I knew the staff had to understand that things were going to change, and they began to do so immediately. Although most of the staff stayed, a few left, primarily because these three points had sharp teeth. In the end though, everyone knew how they were to treat each other and our customers, and that winning meant making the objectives and learning together from our successes and failures. And it worked. With the help of DNA, we came out swinging day after day, month after month, and took a crippled business and made it a huge success.

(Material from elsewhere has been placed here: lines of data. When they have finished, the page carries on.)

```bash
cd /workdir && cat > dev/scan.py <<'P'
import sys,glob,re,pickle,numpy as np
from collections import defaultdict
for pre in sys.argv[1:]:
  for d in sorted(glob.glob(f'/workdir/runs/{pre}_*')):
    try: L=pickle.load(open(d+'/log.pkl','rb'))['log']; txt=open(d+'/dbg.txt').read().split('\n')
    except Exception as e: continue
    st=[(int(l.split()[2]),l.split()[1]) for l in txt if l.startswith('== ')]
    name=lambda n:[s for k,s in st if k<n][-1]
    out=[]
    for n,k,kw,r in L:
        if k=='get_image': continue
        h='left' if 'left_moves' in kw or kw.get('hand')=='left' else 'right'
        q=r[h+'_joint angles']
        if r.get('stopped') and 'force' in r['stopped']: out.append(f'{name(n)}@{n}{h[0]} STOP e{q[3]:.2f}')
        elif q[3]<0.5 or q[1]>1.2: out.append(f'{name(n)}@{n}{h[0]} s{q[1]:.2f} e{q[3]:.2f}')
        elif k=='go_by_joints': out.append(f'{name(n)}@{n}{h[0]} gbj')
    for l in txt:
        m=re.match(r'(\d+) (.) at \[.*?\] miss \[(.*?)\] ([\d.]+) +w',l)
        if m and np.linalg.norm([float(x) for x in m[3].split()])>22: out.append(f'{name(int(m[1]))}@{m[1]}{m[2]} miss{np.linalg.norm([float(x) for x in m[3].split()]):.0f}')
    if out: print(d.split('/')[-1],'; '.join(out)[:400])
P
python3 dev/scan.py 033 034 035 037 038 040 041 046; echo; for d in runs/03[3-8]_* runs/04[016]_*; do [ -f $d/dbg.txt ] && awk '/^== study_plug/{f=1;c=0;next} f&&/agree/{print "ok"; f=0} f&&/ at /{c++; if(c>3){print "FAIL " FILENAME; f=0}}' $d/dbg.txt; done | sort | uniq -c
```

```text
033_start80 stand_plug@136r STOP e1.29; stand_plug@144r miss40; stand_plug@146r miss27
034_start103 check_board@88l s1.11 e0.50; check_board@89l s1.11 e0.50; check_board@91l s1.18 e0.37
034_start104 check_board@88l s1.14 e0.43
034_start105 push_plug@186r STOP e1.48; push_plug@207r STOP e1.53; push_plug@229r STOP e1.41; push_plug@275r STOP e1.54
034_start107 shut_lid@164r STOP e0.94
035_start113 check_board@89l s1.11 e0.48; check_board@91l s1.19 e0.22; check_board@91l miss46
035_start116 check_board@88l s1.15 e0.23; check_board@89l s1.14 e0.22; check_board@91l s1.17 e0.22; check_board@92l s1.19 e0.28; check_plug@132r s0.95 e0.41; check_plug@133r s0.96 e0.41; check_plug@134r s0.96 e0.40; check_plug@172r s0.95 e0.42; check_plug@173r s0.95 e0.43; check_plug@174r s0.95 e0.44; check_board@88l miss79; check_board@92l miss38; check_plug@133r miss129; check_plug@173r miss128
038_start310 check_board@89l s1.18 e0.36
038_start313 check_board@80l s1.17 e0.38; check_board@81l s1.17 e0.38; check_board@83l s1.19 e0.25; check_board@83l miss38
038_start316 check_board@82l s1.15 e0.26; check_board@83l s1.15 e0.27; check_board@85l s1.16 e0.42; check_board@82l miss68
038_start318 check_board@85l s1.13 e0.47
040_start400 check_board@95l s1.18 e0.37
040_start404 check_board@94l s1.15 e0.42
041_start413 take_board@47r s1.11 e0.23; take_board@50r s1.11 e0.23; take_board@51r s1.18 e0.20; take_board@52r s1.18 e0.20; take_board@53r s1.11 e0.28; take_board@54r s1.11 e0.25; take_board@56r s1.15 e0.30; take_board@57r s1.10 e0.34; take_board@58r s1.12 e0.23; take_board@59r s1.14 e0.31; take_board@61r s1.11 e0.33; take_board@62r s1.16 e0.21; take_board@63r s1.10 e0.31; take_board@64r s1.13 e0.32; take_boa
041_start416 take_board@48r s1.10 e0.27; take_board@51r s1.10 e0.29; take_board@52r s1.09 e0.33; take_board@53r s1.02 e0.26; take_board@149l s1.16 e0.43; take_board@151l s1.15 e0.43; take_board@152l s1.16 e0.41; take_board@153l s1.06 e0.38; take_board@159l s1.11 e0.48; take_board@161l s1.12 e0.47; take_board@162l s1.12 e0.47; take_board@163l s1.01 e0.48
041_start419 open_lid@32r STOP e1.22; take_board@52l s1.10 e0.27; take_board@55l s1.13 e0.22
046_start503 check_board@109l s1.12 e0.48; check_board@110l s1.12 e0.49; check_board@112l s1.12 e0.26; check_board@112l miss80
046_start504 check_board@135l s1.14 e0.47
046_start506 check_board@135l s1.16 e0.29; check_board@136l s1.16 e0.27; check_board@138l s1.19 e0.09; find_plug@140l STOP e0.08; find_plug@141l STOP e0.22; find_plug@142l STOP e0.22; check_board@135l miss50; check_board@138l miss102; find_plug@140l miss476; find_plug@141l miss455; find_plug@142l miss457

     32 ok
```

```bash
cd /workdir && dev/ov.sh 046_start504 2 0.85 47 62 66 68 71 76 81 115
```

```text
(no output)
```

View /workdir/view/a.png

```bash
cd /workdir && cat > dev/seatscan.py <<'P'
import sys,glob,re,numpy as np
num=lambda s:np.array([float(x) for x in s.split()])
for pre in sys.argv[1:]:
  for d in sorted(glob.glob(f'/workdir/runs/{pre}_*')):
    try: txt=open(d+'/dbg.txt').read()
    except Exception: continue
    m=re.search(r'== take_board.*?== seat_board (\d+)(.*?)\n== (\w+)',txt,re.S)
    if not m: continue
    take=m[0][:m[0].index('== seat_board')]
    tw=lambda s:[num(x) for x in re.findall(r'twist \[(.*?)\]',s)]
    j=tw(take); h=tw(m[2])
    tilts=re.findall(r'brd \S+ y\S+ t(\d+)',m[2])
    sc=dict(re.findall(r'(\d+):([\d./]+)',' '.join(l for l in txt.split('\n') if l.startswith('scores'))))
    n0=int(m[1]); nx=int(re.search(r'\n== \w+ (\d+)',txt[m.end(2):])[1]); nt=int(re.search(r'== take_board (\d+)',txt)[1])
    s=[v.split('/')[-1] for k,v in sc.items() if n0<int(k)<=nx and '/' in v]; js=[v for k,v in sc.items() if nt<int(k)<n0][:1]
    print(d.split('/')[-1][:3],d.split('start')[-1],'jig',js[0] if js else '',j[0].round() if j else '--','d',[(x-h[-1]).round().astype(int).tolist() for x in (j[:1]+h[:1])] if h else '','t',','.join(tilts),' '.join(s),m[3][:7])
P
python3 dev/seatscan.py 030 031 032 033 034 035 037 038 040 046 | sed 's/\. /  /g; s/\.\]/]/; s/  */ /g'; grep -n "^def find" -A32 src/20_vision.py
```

The Benefits of Protecting Your Company's Assets at Level 2

  • Understanding the need to protect your assets enables you to list, evaluate, and determine the extent to which they will enable you to meet your goals.
  • Understanding the need to protect your assets helps you realize that DNA is in every part of the internal machine, and that almost every change the business makes involves DNA in one way or another.
  • Understanding the need to protect your assets enables you to realize that any asset can be used to improve the business and to then create a DNA process to do so.
  • Understanding the need to protect your assets helps you make better decisions about how to use those you have because you are continuously matching them to the opportunity you have chosen to pursue.
  • Understanding the need to protect your assets enables you to anticipate how to protect them and what support will be needed from other assets to maximize their value.
Protecting Tangible and Intangible Assets at Level 2

As I have pointed out, your business is more likely to be successful if you maximize each of your assets and make sure they support each other. But this doesn't just happen by accident—it takes thought, planning, and preparation. And if you don't figure out beforehand what assets you have and how to coordinate and use them, they won't work together efficiently. This is one of the situations in which DNA plays an essential part in your business, regardless of whether you're involved in a start-up, a takeover, or in the process of reengineering your company.